Konjunktur: Wie die Bürokratie Europas Wirtschaft schwächt
Die hohen Inflationsraten belasten Konsumenten und Wirtschaft.
Foto: BloombergBrüssel. Hohe Inflation, steigende Zinsen, lähmende Bürokratie: Unternehmen leiden unter den ökonomischen Rahmenbedingungen in Europa und beklagen einen Verlust an Wettbewerbsfähigkeit. Besondere Unruhe herrscht im Mittelstand: In einem Brief an die EU-Kommission schreibt die Stiftung Familienunternehmen und Politik, die Firmen seien „in großer Sorge, weil Europa in seiner wirtschaftlichen Dynamik hinter andere Weltregionen zurückgefallen ist“.

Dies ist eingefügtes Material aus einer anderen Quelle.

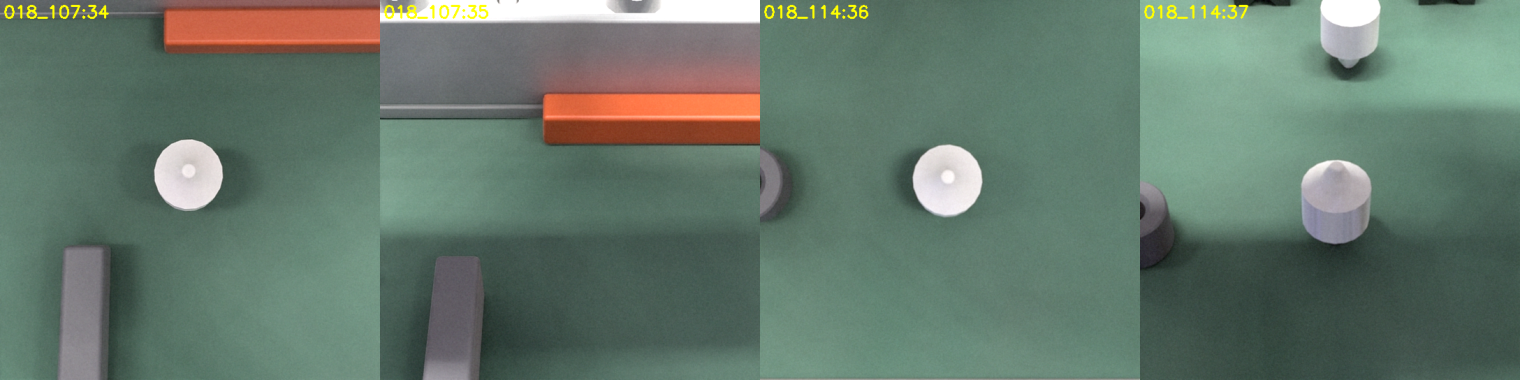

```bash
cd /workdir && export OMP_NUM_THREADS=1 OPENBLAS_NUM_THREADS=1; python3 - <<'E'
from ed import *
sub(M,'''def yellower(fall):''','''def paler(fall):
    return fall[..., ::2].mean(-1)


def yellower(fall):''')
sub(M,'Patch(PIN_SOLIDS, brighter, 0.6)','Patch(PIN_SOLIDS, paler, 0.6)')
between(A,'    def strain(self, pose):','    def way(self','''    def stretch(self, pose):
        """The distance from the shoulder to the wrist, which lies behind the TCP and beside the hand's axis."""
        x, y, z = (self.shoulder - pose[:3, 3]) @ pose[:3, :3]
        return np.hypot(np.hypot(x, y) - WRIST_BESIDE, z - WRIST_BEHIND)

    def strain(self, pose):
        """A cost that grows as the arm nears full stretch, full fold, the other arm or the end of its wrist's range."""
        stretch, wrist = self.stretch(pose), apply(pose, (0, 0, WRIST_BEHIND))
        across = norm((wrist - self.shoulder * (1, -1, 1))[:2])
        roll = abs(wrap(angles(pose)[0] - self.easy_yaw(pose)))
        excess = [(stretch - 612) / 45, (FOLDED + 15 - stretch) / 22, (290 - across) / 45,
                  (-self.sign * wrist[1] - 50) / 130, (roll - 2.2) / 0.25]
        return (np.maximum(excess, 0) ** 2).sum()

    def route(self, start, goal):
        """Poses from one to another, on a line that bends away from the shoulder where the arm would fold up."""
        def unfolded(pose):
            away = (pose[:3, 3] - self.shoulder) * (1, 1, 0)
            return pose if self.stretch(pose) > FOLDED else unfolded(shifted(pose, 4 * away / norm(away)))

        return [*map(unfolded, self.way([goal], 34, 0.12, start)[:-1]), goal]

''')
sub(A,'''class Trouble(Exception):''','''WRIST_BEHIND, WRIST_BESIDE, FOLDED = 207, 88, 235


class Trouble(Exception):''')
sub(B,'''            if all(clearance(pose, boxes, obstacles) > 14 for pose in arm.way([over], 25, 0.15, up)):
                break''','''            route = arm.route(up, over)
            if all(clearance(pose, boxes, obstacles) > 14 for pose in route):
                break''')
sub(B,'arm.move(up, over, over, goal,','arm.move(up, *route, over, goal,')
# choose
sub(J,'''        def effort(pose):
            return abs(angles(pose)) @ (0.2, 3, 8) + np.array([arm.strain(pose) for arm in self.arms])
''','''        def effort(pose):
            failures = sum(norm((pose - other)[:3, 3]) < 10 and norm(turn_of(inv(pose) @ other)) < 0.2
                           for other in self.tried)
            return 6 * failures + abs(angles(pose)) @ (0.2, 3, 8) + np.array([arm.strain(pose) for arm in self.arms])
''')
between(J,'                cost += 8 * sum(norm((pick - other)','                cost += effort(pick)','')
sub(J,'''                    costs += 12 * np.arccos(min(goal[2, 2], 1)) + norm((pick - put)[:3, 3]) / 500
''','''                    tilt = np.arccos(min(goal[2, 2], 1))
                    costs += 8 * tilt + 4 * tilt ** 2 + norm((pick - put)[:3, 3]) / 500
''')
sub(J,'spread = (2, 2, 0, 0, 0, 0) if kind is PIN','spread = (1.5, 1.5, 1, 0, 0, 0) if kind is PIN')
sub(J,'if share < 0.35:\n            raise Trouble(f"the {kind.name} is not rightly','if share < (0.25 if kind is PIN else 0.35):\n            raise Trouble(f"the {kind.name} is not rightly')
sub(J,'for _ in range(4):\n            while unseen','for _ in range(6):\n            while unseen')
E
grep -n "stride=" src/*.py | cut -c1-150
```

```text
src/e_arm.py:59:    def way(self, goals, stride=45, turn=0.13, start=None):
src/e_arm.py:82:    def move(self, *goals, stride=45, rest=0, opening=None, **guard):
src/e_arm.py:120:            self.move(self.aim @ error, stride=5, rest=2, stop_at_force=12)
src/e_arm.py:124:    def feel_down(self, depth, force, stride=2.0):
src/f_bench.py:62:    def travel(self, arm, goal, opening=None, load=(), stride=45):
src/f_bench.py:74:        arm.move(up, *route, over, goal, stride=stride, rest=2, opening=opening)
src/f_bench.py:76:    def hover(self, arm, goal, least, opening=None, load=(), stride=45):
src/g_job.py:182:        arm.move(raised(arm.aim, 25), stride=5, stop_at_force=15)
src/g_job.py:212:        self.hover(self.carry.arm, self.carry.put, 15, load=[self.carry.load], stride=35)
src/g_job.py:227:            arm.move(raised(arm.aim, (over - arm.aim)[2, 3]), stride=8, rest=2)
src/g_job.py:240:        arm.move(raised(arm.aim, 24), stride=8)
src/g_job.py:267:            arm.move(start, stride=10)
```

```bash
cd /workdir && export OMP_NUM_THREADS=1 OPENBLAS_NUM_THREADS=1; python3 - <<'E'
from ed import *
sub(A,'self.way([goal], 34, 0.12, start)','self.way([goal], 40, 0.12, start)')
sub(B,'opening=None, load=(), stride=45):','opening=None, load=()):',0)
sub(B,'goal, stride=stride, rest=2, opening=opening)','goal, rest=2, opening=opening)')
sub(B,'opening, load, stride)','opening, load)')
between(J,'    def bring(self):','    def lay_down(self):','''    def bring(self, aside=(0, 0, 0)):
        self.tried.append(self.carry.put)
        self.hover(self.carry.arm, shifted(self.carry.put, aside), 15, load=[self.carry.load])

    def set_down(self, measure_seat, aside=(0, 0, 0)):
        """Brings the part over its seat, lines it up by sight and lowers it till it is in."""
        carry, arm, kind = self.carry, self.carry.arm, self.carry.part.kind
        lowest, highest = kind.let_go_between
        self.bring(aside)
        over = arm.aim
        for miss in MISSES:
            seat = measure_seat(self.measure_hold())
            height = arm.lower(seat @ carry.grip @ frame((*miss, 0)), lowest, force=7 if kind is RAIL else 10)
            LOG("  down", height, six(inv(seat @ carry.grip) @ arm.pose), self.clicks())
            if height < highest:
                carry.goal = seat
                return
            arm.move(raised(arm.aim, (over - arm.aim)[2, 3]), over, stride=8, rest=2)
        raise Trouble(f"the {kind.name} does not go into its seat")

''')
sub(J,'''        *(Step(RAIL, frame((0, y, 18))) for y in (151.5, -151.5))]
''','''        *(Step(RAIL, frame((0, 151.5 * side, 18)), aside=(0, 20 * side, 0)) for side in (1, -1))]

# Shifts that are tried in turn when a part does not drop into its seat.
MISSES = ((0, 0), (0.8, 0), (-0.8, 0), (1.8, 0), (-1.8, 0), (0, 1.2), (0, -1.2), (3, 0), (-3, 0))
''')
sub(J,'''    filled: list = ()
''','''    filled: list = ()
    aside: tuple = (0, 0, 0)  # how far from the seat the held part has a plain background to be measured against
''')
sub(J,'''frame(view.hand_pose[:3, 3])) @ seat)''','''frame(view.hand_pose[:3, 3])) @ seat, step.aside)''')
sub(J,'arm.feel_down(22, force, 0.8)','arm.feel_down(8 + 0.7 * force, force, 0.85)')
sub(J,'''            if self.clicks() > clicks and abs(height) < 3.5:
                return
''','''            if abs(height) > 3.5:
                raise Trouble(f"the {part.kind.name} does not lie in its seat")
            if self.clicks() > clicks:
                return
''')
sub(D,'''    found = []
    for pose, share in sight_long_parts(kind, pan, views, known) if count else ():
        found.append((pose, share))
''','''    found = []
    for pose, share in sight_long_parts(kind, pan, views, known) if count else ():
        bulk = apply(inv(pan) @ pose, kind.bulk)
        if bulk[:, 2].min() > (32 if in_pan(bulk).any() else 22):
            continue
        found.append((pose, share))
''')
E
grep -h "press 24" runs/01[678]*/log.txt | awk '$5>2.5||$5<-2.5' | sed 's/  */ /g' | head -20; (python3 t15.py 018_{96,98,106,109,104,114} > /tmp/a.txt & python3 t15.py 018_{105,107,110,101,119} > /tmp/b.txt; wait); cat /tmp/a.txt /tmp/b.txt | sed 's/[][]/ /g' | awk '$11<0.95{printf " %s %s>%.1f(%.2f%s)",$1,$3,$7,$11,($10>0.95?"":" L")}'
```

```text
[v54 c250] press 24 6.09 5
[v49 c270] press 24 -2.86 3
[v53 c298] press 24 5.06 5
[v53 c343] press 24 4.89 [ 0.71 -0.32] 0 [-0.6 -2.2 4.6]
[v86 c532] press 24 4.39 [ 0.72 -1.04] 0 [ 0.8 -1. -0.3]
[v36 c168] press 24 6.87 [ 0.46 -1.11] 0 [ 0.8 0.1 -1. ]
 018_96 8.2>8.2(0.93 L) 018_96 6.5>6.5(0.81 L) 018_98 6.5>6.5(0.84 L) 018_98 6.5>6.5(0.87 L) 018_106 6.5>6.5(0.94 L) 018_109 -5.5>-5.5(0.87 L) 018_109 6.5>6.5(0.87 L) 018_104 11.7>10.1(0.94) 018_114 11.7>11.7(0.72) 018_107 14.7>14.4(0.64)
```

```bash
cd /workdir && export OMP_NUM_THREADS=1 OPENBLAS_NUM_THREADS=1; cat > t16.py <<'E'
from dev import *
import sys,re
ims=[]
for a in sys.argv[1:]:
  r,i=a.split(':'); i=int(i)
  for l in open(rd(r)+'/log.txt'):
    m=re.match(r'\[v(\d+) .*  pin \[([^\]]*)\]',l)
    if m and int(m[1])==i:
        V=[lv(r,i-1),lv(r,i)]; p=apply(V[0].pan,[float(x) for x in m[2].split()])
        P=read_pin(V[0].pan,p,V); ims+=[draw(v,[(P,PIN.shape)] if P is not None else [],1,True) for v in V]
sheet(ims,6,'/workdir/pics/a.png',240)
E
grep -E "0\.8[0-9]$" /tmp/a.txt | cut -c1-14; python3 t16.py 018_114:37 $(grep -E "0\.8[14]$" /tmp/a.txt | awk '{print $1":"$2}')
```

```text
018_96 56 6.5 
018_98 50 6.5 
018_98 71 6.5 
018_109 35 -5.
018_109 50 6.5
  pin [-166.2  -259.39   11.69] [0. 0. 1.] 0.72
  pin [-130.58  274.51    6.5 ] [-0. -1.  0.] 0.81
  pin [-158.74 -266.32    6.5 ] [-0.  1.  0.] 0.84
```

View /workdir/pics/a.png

Aktuelle Konjunkturzahlen bestätigen diese Einschätzung: In ihrer Herbstprognose senkte die EU-Kommission am Mittwoch ihre Wachstumserwartungen. Für das laufende Jahr sagt sie nur noch ein Wachstum des Bruttoinlandprodukts (BIP) von 0,6 Prozent voraus – das sind 0,2 Prozentpunkte weniger als noch im Sommer erwartet.

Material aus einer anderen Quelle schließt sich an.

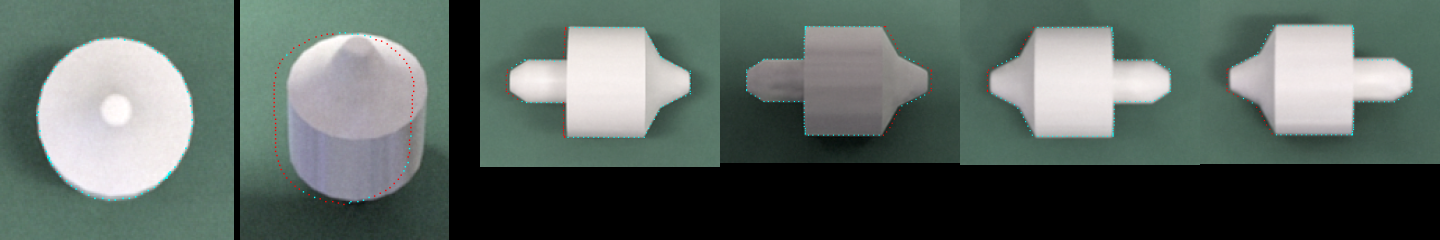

Auch im kommenden Jahr soll die Wirtschaftsleistung langsamer wachsen – um 1,3 statt 1,4 Prozent. Die Bundesrepublik, lange Wachstumstreiber der EU, hinkt auch dem Rest Europas noch hinterher. 2023 wird die deutsche Wirtschaftskraft um 0,3 Prozent schrumpfen und 2023 mit 0,8 Prozent Wachstum erneut zu den Schlusslichtern zählen. Aus Sicht der Unternehmen ist klar: Neben makroökonomischen Faktoren wie Kaufkraftverluste durch hohe Energiepreise ist die europäische Bürokratie ein zentrales Hemmnis im internationalen Wettbewerb mit China und den USA.